She was the girl, the woman, I had stood with coming up in the elevator more than once—months in fact before meeting her (for such is the intimacy of apartment houses)—hearing the elevator coming apart until the current super told me one day not to worry, it was the slack in the cables rattling. But that day it rattled like wind in a house and Maureen, whose name I didn’t know, had a spray of baby’s breath in a cone of green paper in one hand, a knapsack on her back, an odd sweet smell like a foreign food that could never go bad—and I said, "Baby’s breath, aren’t they?" and Maureen smiled like a Midwestern girl and nodded but didn’t say anything, perhaps feeling me too close or finding nothing in the way of words demanded of her at that instant. Baby’s breath delicate flourish of snowdrop flowers.

I wanted to hold her, just as at later times I wanted to hold her down or shut her up—oh damn me, did she really talk much except in dogmatic speeches at intervals? And later I wanted to hold her back, because she followed her beloved Leader but always went too far. To where she wasn’t following her beloved Leader any more, but herself, however you do that.

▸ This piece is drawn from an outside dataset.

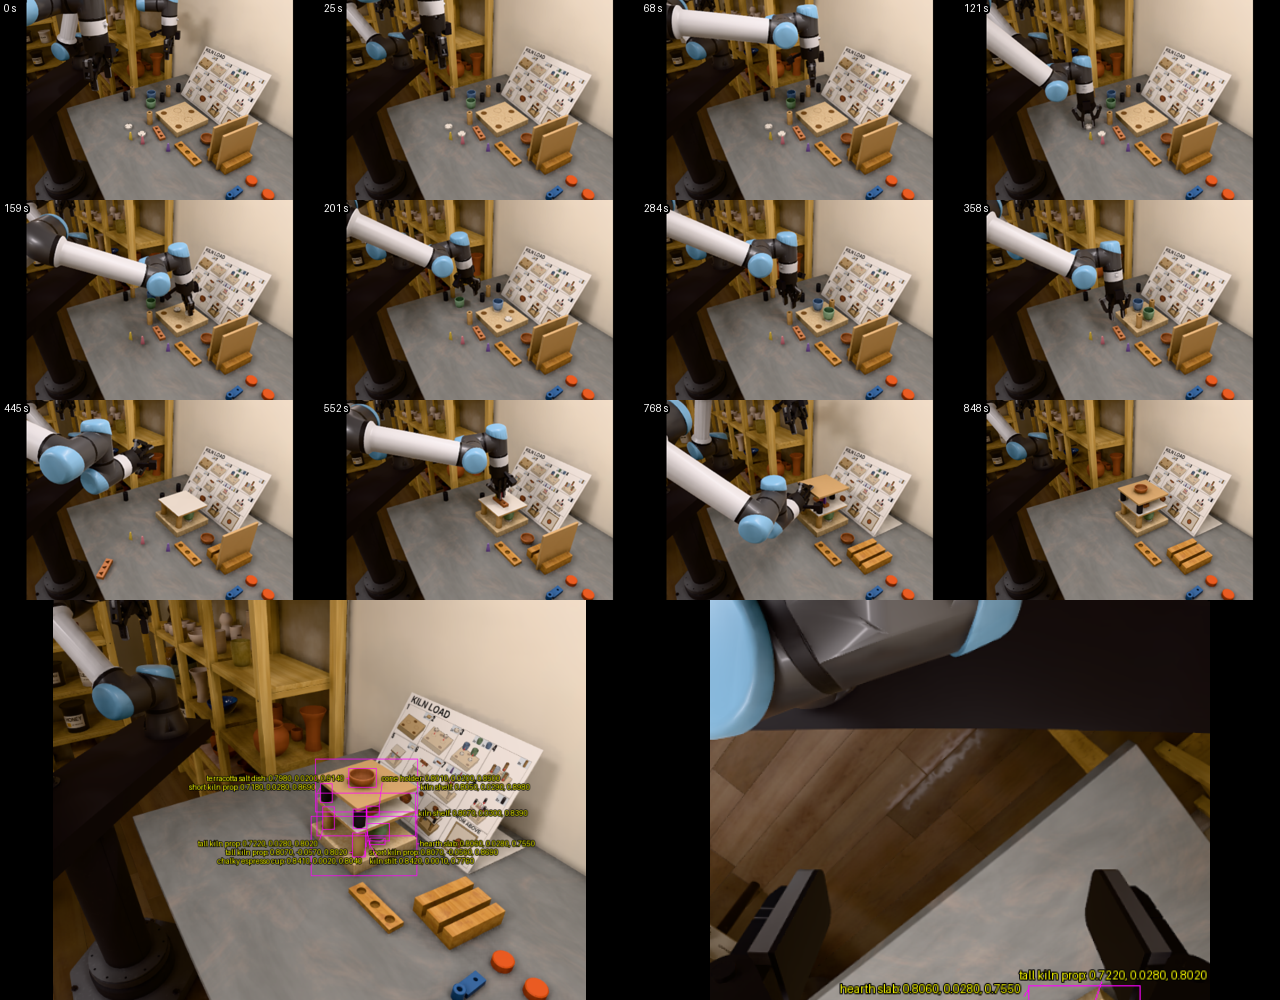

Yet still purchased baby’s breath, for that day in the elevator while she was going to see her beloved guide she was bearing those flowers for herself as well.

Later I heard that a small group of workshop friends, initiates, some strong hilarious resourceful women, who had long since seen that complaining in words establishes a historical record that can stand in place of doing something, planned a fairytale game of sorts which would subject the next man who entered that famous apartment to rape—"light rape," but overwhelming and thorough but "good" rape.

I did not ask what this would amount to, because I saw the apartment in question visited for so many hours a day of every week by the friends of the Leader. This person ran around like a child doing somersaults usually with nothing on, listened like the most shrewdly attentive mother to the person behind the story, and made tea but had long since stopped making meals and bringing them out of that kitchen into her large furnitureless salon.

Rape? I thought, participating in some distant part of my body. And imagined that Maureen was taking too far some trial balloon raised by our friend like energy levels of a roomful of loving friends rapping or massaging—for that woman was
my
friend, too.

Rape? I thought. "Rape?" I said; "I don’t believe it." "You’re thinking just like a man, Luce," said Maureen. "Thanks," I said; "wouldn’t our friend take that as a compliment?" Maureen blew up at me in some confusion and left me where I stood—not really on two feet the way you were supposed to stand, rather slouching a little on one hip, but frozen in my maturity by her exit.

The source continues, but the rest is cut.